Генерал встал у окна — он не любил сидеть. Кестрель расположилась в кресле — исключительно из чувства противоречия.
— Идея создания Валорианской империи зародилась двадцать четыре года назад, когда мы захватили северную тундру, — начал отец.
— Ее было нетрудно завоевать. — С мечом в руках Кестрель ни на что не годилась, но по крайней мере она могла показать генералу, что хорошо знает историю. — Малочисленное население представляло собой разрозненные кочевые племена, которые жили в чумах. Мы напали летом, потери с обеих сторон оказались незначительные. Но это была лишь первая вылазка. Мы хотели понять, как посмотрят соседи Валории на наше стремление к расширению территории. Кроме того, эта победа была призвана поднять дух народа. Но пашен в тундре нет, пастбищ тоже, и рабов оттуда много не возьмешь. Так что сама территория практически бесполезна.
— Бесполезна? — Генерал открыл один из ящиков под книжными полками, достал оттуда свиток с картой и развернул его на столе, придавив края стеклянными гирьками. Кестрель встала и подошла поближе, чтобы рассмотреть контуры континента и границы империи.
— Хорошо, не совсем, — согласилась она, обводя пальцем зону тундры, которая узкой полосой простиралась вдоль северных рубежей империи. Она тянулась вплоть до того места, где южнее спускалась вечная мерзлота, доходя до восточных валорианских границ. — Она выполняет роль естественного барьера, защищая нас от варваров. В тундре воевать непросто, особенно теперь, когда мы там хозяева.
— Верно. Но эта территория нужна нам не только поэтому. Есть еще одна причина, которую на карте не увидишь. Это государственная тайна, Кестрель. Пообещай, что сохранишь ее.
— Конечно! — Она невольно испытала прилив жгучего любопытства и гордость по поводу оказанного ей доверия, хотя понимала, что именно этого и добивался отец.
— Задолго до нашего похода в тундру мы заслали туда шпионов. Мы всегда делаем это, прежде чем атаковать те или иные земли. Так было и в тот раз. Наши шпионы нашли кое-что очень важное: месторождения минералов, в том числе серебро, добыча которого до сих пор помогает нам содержать войско. Но ценнее всего — огромные запасы серы, необходимой для изготовления пороха.

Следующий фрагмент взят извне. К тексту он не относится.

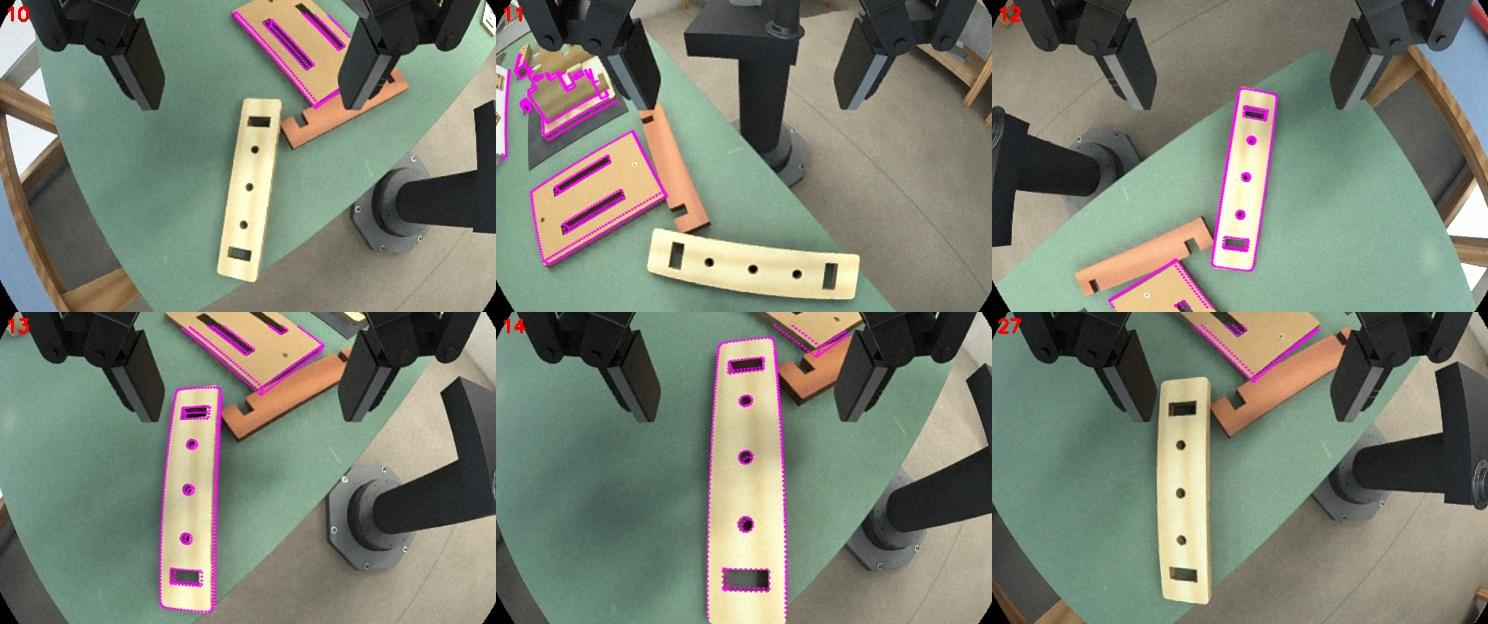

Отец улыбнулся, увидев, как округлились глаза Кестрель. Затем он подробно описал приготовления к походу, первые столкновения и, наконец, завоевание тундры генералом Дараном, который заметил отца Кестрель, тогда еще молодого офицера, и обучил его искусству войны.
Когда отец закончил рассказ, Кестрель коснулась очертаний полуострова на карте.
— Расскажи мне о Гэрранской войне.
— Мы давно засматривались на полуостров. Когда мне удалось завоевать Гэрран, сюда потекли толпы валорианских переселенцев. До войны гэррани кичились богатством своей страны, плодородием и красотой здешних земель. Гэрран считался идеальным место для жизни, в том числе благодаря выгодному географическому положению. — Генерал обвел контуры полуострова. Почти со всех сторон его окружало море, если не считать узкого перешейка, где располагалась горная цепь, отрезавшая полуостров от материка. — Гэррани считали нас тупыми, кровожадными дикарями. Но они не гнушались нашим золотом и часто отправляли к нам торговые суда, нагруженные предметами роскоши. Они не догадывались о том, как дразнили императора алебастровые чаши и мешки специй.
Кестрель и так все это знала. Но история, которая отложилась у нее в памяти, напоминала грубо высеченную скульптуру, и сейчас отец, будто мастер с резцом в руках, вытачивал детали, придавая мрамору задуманную форму.
— Гэррани были уверены в своей неуязвимости, — продолжил он. — Что ж, не без основания. Они считались опытными мореходами. Их флот превосходил наш и численностью кораблей, и уровнем подготовки моряков. Но даже если мы ничуть бы им не уступали, море было не на нашей стороне.